Die vorliegende Datenbank verzeichnet gegenwärtig 55.197 Konkursverfahren aus der Zeit des Deutschen Kaiserreichs. Sie umfasst den Zeitraum vom 1. Oktober 1879 bis zum 31. Juli 1914 (Inkrafttreten der Reichskonkursordnung bis Beginn des Ersten Weltkriegs).

Enthalten sind die Konkurse ausgewählter Gerichtsbezirke, darunter die 15 bevölkerungsreichsten Städte zum Stichjahr 1895 (Berlin, Breslau, Chemnitz, Dresden, Düsseldorf, Frankfurt am Main, Hamburg, Hannover, Köln, Königsberg, Magdeburg, München, Nürnberg, Leipzig, Stuttgart), außerdem die Hansestädte Bremen und Lübeck, die Städte Dortmund, Duisburg und Essen sowie sämtliche Amtsgerichtsbezirke im Bereich der Landgerichte Königsberg (Allenburg, Fischhauen, Königsberg, Labiau, Mehlauken, Pillau, Tapiau und Wehlau), Mannheim (Mannheim, Schwetzingen und Weinheim) und Straßburg (Benfeld, Bischweiler, Brumath, Erstein, Hagenau, Hochfelden, Illkirch, Lauterburg, Niederbronn, Schiltigheim, Straßburg, Sulz unterm Wald, Truchtersheim, Weißenburg und Wörth an der Sauer).

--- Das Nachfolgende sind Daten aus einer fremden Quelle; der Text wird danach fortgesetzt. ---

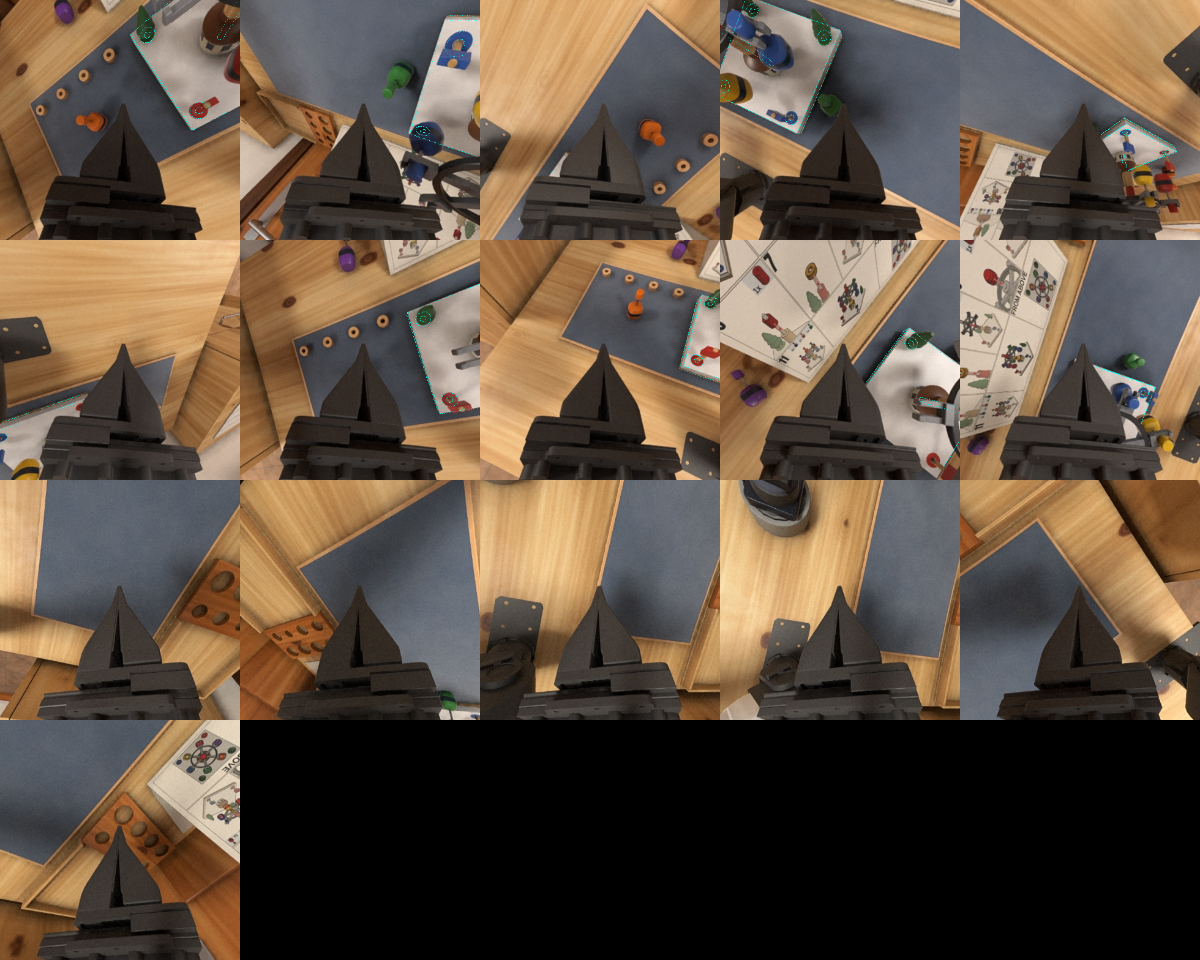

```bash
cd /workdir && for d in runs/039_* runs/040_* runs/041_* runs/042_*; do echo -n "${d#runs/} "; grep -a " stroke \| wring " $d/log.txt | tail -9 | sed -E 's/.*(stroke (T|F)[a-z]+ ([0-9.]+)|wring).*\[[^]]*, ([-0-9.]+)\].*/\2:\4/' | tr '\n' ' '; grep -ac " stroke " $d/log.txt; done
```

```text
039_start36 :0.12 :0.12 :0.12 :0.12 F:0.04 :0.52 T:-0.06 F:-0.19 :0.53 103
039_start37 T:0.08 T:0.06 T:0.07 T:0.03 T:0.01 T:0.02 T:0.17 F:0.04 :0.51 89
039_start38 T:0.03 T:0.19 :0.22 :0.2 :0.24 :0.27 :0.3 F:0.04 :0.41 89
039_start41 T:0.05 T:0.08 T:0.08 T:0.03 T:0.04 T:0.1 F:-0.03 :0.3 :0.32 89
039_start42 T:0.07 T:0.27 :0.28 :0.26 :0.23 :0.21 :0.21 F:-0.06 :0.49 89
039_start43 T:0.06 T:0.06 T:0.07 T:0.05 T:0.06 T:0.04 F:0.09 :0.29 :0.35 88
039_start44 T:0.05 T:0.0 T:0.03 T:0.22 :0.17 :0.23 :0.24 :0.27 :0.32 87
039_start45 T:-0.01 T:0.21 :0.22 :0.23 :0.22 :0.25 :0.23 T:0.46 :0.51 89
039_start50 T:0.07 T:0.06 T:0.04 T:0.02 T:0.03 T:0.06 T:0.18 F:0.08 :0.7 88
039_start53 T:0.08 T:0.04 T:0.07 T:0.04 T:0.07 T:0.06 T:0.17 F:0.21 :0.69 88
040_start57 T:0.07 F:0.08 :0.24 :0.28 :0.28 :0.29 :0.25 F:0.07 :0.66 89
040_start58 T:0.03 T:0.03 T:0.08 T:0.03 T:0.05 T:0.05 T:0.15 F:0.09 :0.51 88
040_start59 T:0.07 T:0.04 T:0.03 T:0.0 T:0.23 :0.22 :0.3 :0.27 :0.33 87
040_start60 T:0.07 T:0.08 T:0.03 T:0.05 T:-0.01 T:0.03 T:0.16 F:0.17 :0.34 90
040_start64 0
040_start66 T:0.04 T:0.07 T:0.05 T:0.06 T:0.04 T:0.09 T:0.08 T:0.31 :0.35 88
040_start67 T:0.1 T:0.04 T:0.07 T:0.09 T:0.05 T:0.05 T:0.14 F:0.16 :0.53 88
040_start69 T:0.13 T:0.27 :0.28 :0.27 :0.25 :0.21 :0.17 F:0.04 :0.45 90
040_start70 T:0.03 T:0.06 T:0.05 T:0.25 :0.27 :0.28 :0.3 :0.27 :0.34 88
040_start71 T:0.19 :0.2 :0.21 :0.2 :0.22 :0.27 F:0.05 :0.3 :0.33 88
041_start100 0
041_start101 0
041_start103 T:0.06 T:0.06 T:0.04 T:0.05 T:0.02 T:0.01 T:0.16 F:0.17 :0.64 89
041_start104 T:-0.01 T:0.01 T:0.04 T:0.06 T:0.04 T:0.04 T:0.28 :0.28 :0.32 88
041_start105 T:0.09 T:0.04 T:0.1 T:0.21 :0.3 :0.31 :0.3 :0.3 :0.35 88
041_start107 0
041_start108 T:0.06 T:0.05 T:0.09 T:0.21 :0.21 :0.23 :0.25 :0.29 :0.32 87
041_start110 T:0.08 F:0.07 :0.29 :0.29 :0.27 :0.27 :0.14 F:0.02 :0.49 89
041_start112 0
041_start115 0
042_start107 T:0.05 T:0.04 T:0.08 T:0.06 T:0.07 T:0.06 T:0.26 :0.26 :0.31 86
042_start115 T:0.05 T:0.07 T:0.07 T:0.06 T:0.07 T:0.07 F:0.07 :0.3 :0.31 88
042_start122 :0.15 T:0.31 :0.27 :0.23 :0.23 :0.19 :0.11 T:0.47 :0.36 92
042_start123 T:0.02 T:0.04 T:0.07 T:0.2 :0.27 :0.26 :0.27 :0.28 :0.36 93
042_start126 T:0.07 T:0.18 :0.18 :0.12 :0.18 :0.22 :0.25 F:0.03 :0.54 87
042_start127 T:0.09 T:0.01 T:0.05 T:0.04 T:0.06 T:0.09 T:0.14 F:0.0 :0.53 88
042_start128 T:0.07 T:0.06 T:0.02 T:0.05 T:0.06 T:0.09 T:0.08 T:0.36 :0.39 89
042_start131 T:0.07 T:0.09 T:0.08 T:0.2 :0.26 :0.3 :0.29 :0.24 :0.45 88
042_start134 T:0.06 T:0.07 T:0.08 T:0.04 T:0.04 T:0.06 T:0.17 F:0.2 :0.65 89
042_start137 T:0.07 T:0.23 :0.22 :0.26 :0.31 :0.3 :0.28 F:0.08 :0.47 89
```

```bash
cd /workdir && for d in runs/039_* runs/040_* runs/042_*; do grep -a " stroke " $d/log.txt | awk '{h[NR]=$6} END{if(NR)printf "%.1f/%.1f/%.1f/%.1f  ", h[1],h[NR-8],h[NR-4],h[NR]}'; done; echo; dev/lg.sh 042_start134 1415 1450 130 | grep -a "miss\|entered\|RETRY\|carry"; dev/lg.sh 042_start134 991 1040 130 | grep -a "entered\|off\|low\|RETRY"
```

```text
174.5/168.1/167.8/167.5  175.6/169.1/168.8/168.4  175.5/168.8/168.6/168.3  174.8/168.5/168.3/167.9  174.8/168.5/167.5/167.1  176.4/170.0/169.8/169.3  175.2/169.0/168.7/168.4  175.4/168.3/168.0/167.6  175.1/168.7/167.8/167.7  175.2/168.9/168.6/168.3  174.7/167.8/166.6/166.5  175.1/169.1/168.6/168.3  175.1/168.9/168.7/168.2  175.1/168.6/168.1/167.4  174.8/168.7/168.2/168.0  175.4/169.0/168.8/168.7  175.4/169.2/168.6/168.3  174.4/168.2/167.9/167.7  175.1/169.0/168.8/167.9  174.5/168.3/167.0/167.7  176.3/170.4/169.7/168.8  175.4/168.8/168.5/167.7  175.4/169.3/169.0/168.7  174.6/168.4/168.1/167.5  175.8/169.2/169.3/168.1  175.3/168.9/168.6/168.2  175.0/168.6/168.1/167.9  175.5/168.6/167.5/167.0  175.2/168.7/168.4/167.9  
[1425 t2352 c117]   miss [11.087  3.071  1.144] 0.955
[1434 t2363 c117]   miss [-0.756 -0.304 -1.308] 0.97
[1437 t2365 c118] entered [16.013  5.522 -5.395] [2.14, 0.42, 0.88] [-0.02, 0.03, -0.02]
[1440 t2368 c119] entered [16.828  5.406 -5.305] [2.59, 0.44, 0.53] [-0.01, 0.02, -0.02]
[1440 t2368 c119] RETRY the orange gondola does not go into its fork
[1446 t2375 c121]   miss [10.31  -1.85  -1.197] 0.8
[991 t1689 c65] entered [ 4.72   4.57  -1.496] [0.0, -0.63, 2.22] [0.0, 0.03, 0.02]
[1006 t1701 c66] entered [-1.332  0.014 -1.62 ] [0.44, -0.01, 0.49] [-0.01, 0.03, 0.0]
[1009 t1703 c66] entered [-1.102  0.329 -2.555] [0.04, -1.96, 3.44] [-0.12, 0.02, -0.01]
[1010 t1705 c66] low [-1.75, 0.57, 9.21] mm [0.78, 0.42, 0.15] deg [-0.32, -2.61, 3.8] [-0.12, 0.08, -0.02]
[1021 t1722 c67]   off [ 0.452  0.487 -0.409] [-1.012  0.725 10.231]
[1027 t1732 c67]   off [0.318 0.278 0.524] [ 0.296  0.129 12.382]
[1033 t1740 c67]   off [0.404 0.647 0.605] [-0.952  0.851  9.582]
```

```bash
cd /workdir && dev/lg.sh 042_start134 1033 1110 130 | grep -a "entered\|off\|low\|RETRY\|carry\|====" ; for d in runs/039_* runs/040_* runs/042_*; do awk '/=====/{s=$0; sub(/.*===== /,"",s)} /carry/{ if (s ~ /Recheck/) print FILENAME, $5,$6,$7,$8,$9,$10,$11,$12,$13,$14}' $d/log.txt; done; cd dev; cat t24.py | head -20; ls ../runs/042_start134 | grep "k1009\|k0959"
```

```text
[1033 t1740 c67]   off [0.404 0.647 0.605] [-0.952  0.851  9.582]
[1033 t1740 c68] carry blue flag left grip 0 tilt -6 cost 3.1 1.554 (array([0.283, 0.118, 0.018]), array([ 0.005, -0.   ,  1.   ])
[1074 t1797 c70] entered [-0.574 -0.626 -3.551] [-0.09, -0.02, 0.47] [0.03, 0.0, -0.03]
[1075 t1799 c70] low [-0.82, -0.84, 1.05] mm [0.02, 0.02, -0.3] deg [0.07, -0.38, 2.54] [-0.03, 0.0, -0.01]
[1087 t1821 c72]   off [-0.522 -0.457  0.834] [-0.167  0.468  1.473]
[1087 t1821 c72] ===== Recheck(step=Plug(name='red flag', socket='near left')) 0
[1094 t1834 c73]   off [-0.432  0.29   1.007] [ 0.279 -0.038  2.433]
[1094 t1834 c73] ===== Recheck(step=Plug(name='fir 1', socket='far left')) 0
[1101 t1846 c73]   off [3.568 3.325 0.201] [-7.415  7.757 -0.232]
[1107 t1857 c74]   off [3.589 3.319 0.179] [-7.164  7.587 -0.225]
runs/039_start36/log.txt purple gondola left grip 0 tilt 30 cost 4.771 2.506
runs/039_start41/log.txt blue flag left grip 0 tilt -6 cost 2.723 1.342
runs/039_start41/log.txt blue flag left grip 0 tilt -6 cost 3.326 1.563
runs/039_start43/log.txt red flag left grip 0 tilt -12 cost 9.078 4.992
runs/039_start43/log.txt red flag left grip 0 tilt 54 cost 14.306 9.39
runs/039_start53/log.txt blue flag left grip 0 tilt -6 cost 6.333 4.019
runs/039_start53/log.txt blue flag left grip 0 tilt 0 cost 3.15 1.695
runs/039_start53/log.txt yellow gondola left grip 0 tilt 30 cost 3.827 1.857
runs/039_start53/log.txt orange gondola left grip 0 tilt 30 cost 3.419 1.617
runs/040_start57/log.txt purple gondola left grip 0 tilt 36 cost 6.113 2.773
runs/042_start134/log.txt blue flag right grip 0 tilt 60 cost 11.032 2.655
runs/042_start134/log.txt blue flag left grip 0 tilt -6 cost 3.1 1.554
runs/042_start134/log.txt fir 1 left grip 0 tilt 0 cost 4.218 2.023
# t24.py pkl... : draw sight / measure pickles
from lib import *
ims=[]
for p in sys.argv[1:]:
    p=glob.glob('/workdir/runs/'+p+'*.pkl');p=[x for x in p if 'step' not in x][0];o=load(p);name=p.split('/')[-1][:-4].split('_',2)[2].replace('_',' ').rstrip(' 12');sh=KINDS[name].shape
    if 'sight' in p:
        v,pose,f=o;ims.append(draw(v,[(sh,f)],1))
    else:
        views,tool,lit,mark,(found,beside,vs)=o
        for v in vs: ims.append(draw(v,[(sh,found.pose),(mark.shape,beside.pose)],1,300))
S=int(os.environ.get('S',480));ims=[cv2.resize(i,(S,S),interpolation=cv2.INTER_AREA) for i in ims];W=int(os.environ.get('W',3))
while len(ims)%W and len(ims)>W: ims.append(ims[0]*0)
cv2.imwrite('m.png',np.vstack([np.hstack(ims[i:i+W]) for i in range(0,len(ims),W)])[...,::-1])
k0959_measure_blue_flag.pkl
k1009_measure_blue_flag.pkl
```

Insgesamt befinden sich aus dem genannten Zeitraum ca. 22 % aller Konkursverfahren, die im Deutschen Reich eröffnet wurden, in der Datenbank.

Die Datenbank folgt den Grundsätzen Offener Wissenschaft (Open Science). Die Daten sind über diese Internetseite auf verschiedene Arten frei nutzbar (zur Lizenz). Das Datenmaterial ist mit der Digitalausgabe des Quellenwerks verknüpft, sodass die Entstehung des Datensatzes nachvollzogen und überprüft werden kann. Außerdem sind an dieser Stelle weitere Informationen zur wissenschaftlichen Nutzung der Datenbank verzeichnet.

II. Entstehung und Quellen

Die Datenbank entstand im Rahmen des rechtshistorischen Dissertationsprojekts von Christoph Kling am Lehrstuhl für Bürgerliches Recht, Europäische Rechtsgeschichte und Rhetorik der Universität Mannheim (Inhaber: Prof. Dr. Ulrich Falk).

Dabei wurde zunächst als Vorarbeit der Deutsche Reichsanzeiger und Königlich Preußische Staatsanzeiger, ein offizielles Presseorgan des Deutschen Reichs und des Königreich Preußens, digitalisiert. Die 38.182 Zeitungsausgaben wurden dann näher untersucht und mit Metadaten erschlossen (2013/14). Als Nebenprodukt des Projekts entstand eine frei verfügbare Digitalausgabe des Reichsanzeigers und aller seiner Vorgänger- und Nachfolgerzeitungen aus dem Zeitraum von 1819 bis 1945.

Sodann wurden aus der nunmehr elektronisch verfügbaren Central-Handels-Register-Beilage des Reichsanzeigers bestimmte Konkursbekanntmachungen mit einem aufwendigen Verfahren erfasst, die resultierenden Daten miteinander verknüpft und aufbereitet (2014–2017). Die in der Datenbank verzeichneten Konkursverfahren stammen aus insgesamt 10.739 Zeitungsausgaben. Die Erfassung und Aufbereitung erforderte allein an studentischen und wissenschaftlichen Hilfskräften einen Aufwand von ca. 7.500 Stunden. Die vollständige Dokumentation nach den Grundsätzen Offener Wissenschaft (Open Science) ist in der Dissertation von Christoph Kling sowie den dazugehörigen digitalen Anhängen niedergelegt (siehe unten).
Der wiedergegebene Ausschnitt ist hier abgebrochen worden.